According to Zimbabwe Congress of Trade Unions (ZCTU) central region chairperson Kudakwashe Munengiwa, the few companies that remain operational have downsized drastically.

“The remaining companies are operating at extremely low capacity and the majority of them have retrenched workers in the past few years,” he said.

According to a recent ZCTU report, new players in the industry operating at full capacity included Chinese companies such as Jin An, Xin Yu and Nelson Holdings.

Over the years, the government’s promises to resuscitate the city’s industries have come to nought as the harsh economic environment continues to repel investors.
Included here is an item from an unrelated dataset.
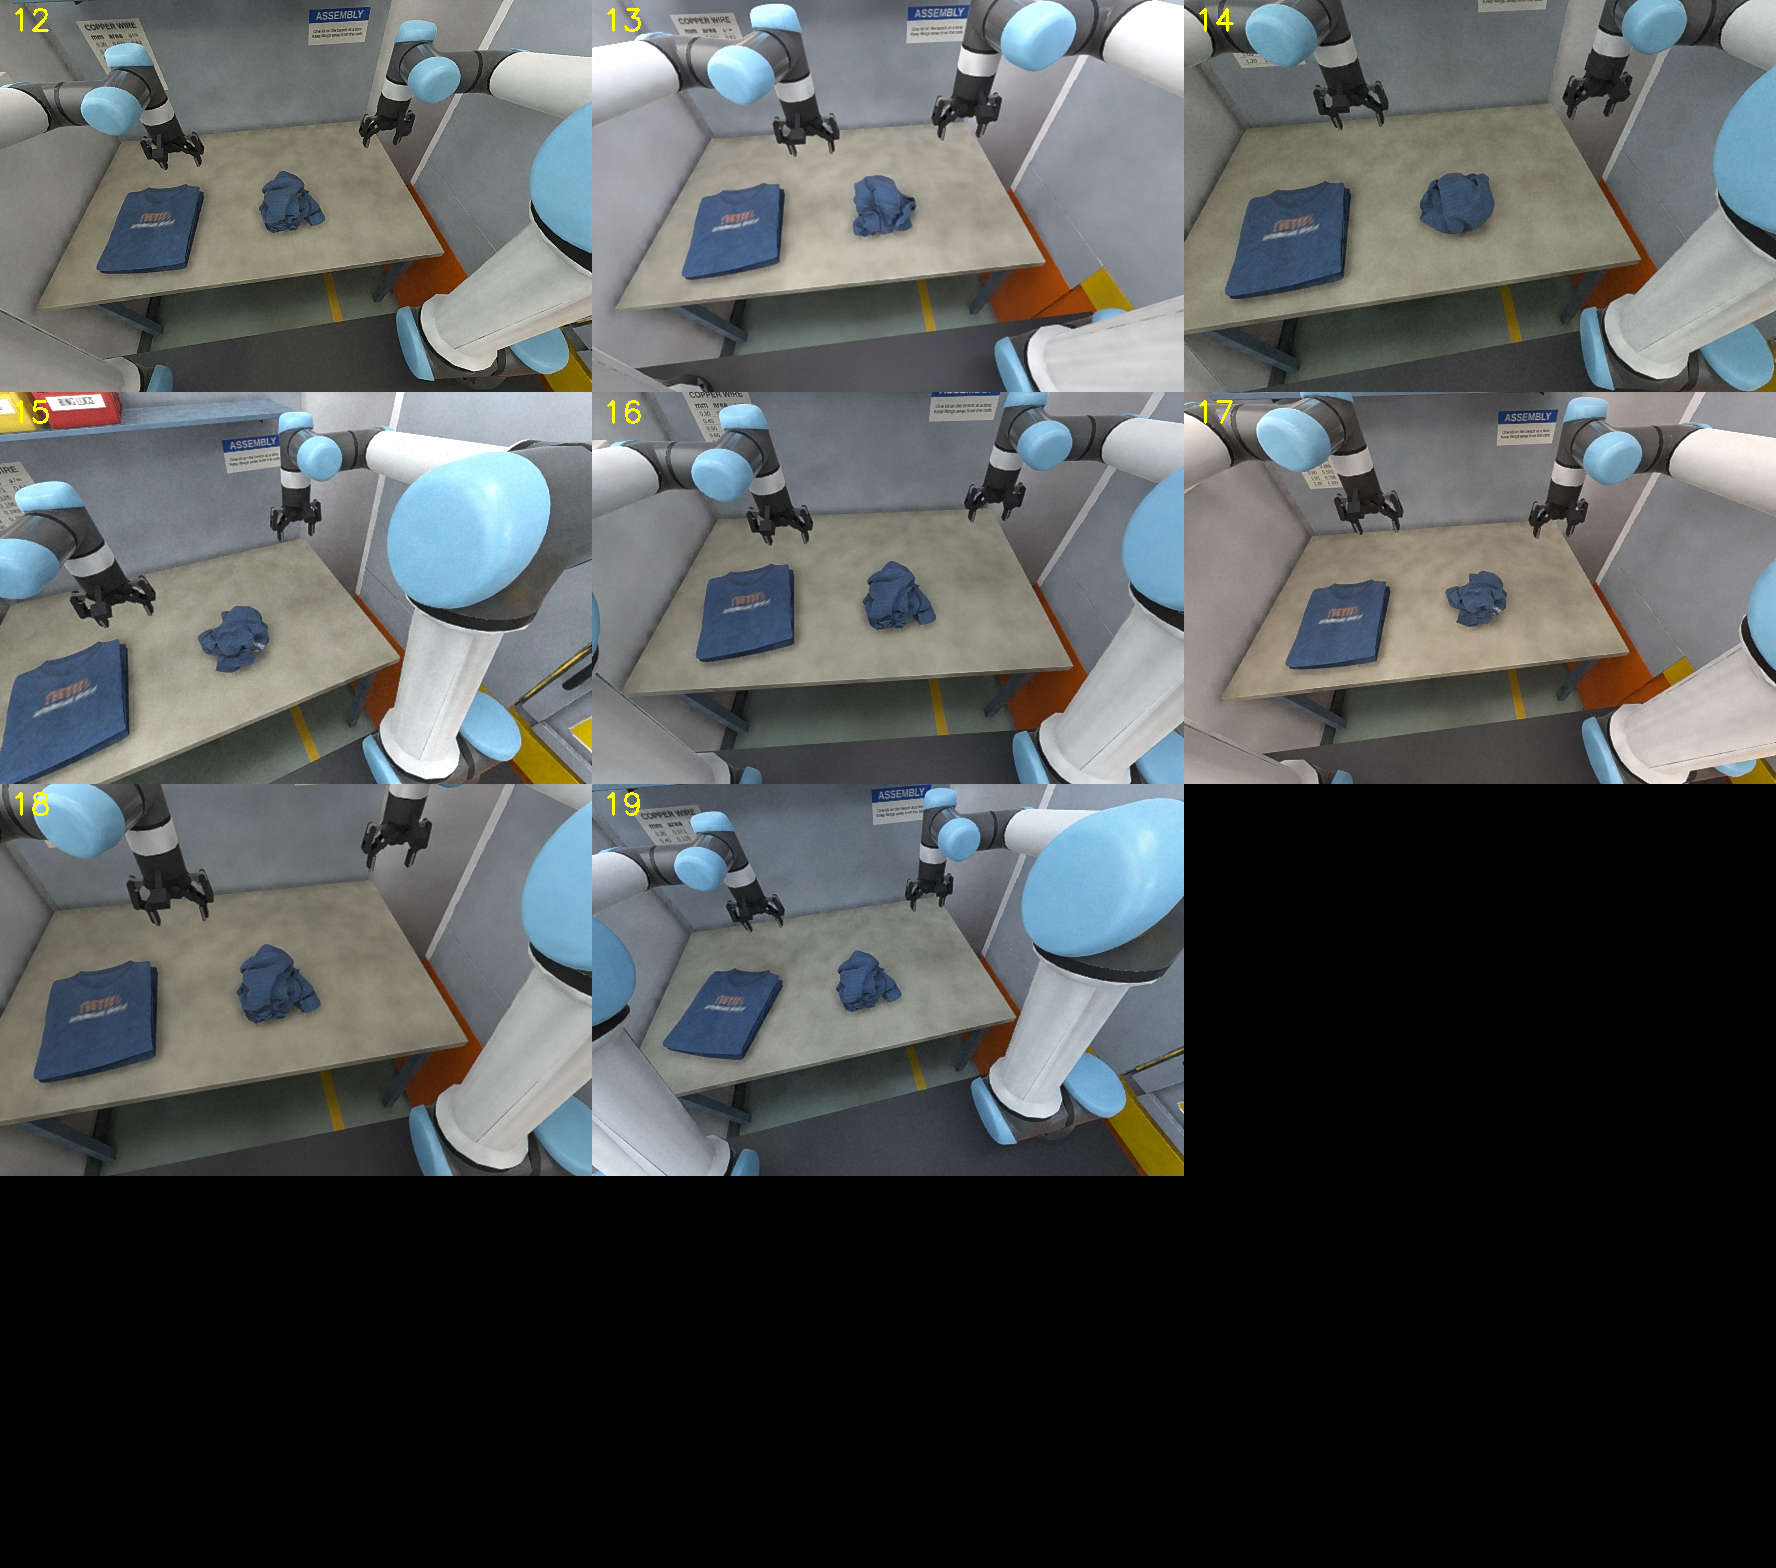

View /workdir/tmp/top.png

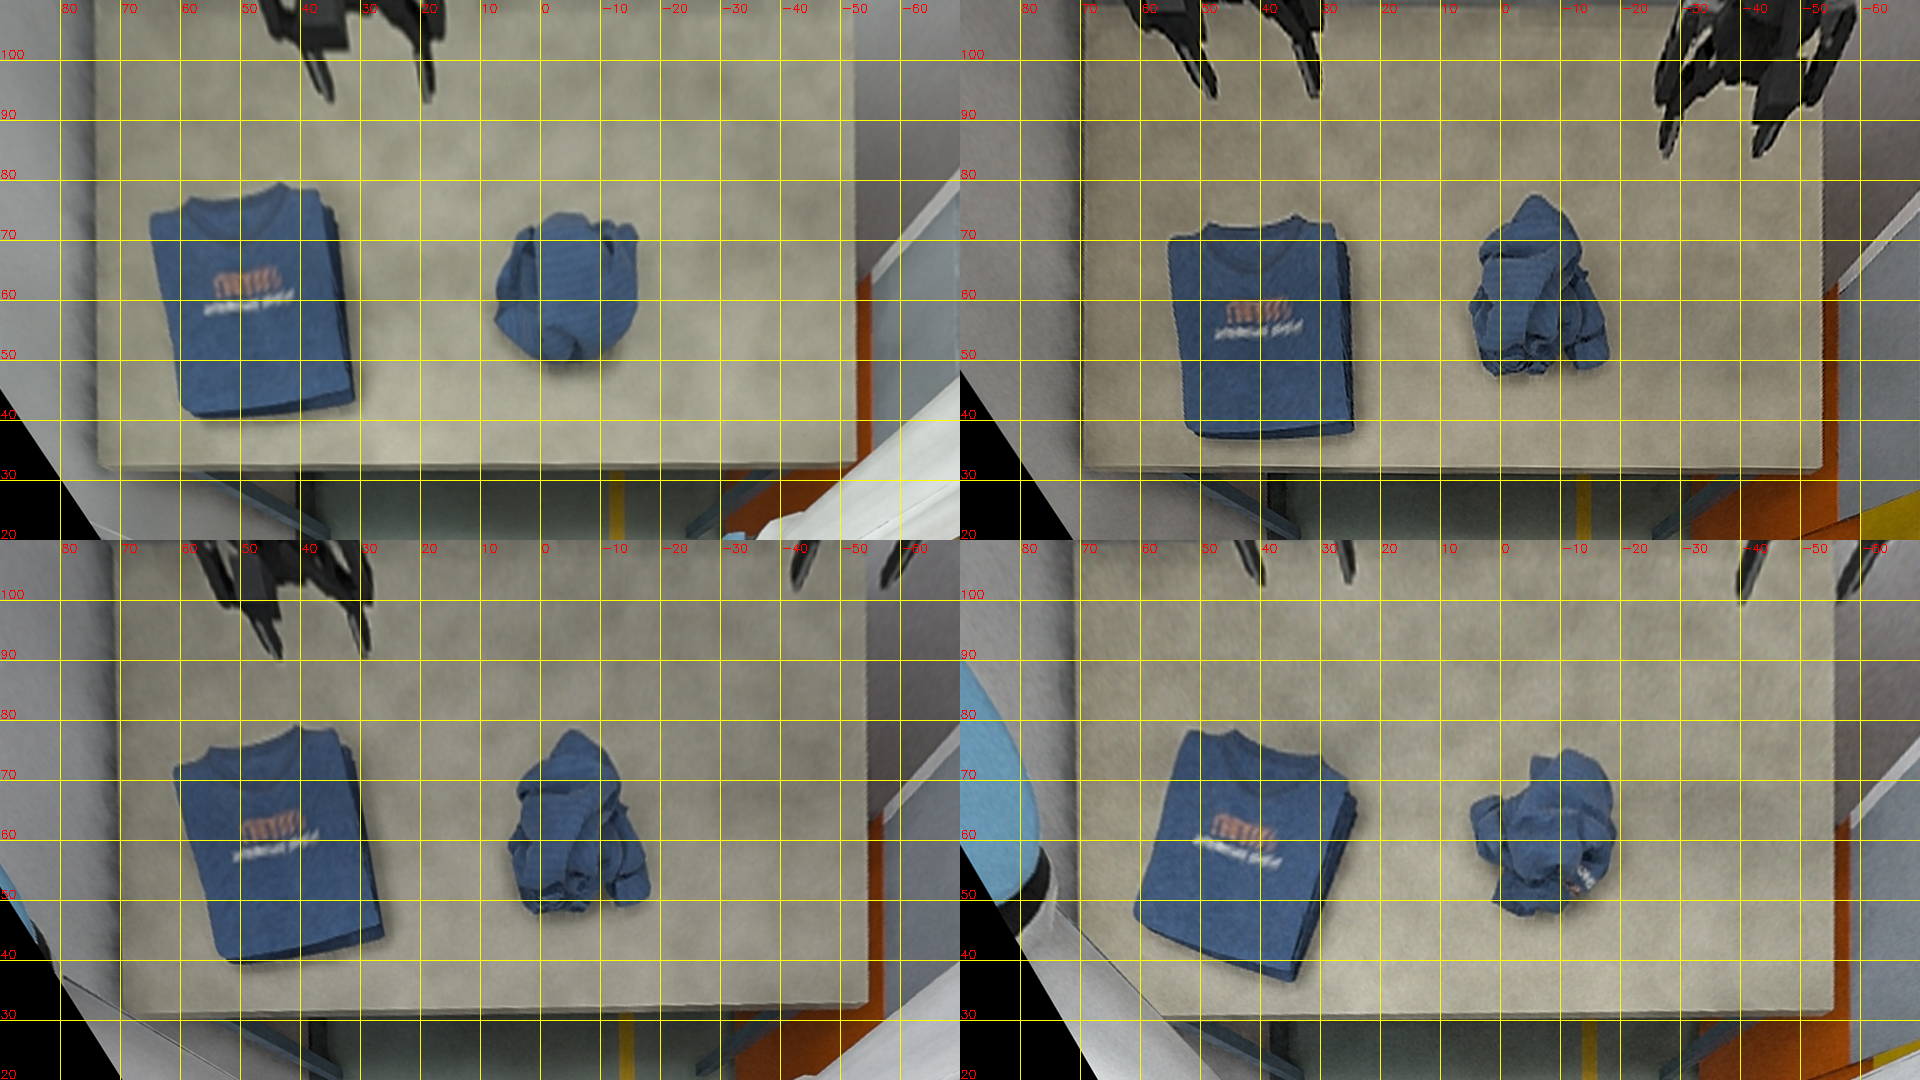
In 2014, the then MDC Gweru Urban legislator and former local government deputy minister in the Government of National Unity, Sesel Zvidzai, announced plans for the Gweru Industry Revival Initiative. It was aimed at reviving major companies that used to anchor the city’s economy and employ thousands of people.

Seven years later, the idea is still pie in the sky. The factories in the Midlands capital have morphed into churches where long-suffering citizens flock to every Sunday to seek succour from unemployment and poverty.